Today, we will look at different options we have for temperature sensing. To try and understand the strength and weaknesses of each method. By the end, we will figure out which technology is right for a given use-case in this brief guide to temperature sensing.
A Brief Guide to Temperature Sensing
The following list doesn’t include temperature sensing devices/methods which cannot be in the product, like infrared temperature measurement.
Options we have are:
- Thermistors
- NTC
- PTC
- Thermocouple
- RTD (Resistance Temperature Detector)
- Temperature sensing ICs
- Digital Output
- Analog Output
- Thermostats
1. Thermistors
Thermistors are a two-pin device that changes their resistance according to change in temperature. Generally, used to measure temperature in the -100°C to 500°C range.
If the thermistor’s resistance increases with an increase in the temperature, it is called PTC or Positive Temperature Coefficient thermistor.
Similarly, if the thermistor’s resistance decreases with an increase in the temperature, it is called NTC or Negative Temperature Coefficient thermistor.
Thermistors are the most cost-effective solutions to do rudimentary temperature measurements. They have a fast and non-linear output. These are not highly accurate sensors but can perform well when used in smaller ranges. They can produce large resistance changes for a slight temperature variation. The output of a voltage divider formed using a thermistor gives use a temperature dependent voltage output. Sensor self-heating needs to be taken care of during measurement.
2. Thermocouples
In thermocouples, we use the Seebeck effect to measure temperature.
Thermocouples are made-up of two dissimilar metals, and their classification depends on the metals used for their construction. Few common types are K, T, R, S, etc.
Different types of metal produce different output curves and have different operating temperature ranges. Generally, used to measure temperature in the -200°C to 2500°C range.
Thermocouples are rugged and used in a hazardous environment. Self-heating is not an issue as it does not require an external power source. Temperature sensing is fast due to its low thermal mass. They are more accurate than Thermistors but are less accurate than RTD (more about it shortly). Thermocouples require a considerable amount of signal processing. They also need cold side temperature reading for compensation in high accuracy temperature measurement.
3. RTD (Resistance Temperature Detector)
Similar to a thermister, RTD’s resistance changes with temperature, but RTD has a linear response. Its linear temperature response makes temperature measurement with RTD highly accurate. RTDs can be used to measure temperature in the range of -200°C to 850°C. They come in various forms and shapes, which makes them more versatile. Though RTDs are accurate, working with RTD is a bit tricky. The change in resistance per degree Celsius is small, so it needs excellent low noise amplifiers.

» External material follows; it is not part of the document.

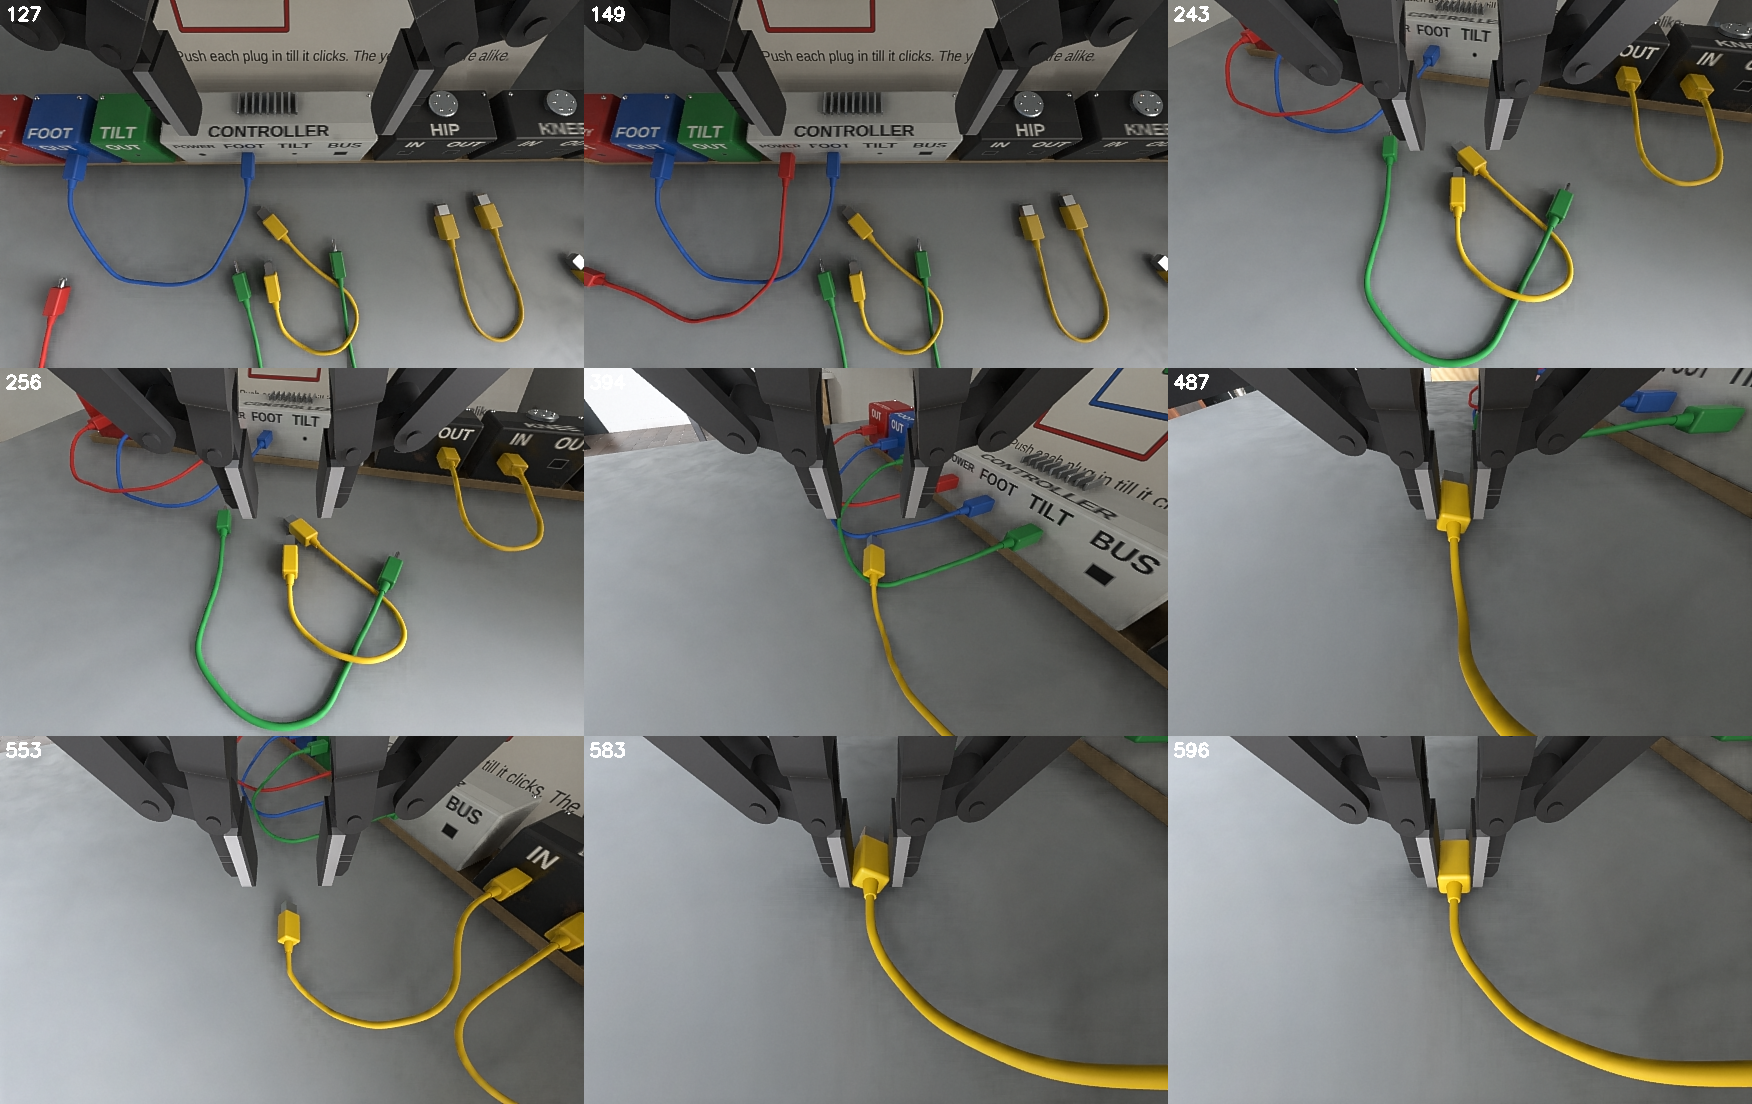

The accuracy of the temperature sensing when using RTD depends on the drift of the current source. But there are circuit topologies that can compensate for the drifting of the current source. For a higher signal-to-noise ratio, you would like to have more current going through the RTD to produce a higher voltage drop. But a high amount of current flowing through the RTD also leads to self-heating. Thus it is a balancing act of voltage drop across RTD and gain needed for accurate measurement.
Various industries used RTD heavily due to its versatility and accuracy.
4. Temperature sensing ICs
As its name suggests, they are temperature sensing ICs. They are used to measure onboard temperature within the range of -20°C to 150°C. You will find such ICs on your computer RAM to measure heat dissipation. These ICs have two types of output digital or analog. These types of ICs are also used with thermocouples at the cold junction to improve their accuracy.
5. Thermostats
Thermostats are switches that turn on/off at a set temperature. These are handy components designed for a specific operation. They generally don’t provide any reading when the temperature changes.
For example, I want to turn on a fan blowing over a heatsink when the heatsink’s temperature goes above 50°C. I will use a thermostat that is normally-open and closes when the temperature exceeds 50°C. Using thermostats makes the systems extremely simple, so the system has fewer failure points. Compared to a thermistor-based circuit arranged in voltage divider configuration with voltage sensing and switching elements like a transistor, the thermostat reduces the number of components making assembly cheaper, make the systems easy to maintain.
All done! We have gone through most of the commonly used components for temperature measurement. Though this is quite a simple explanation of each element, you hopefully now have a better understanding of which device to use for a given application concluding our brief guide to temperature sensing.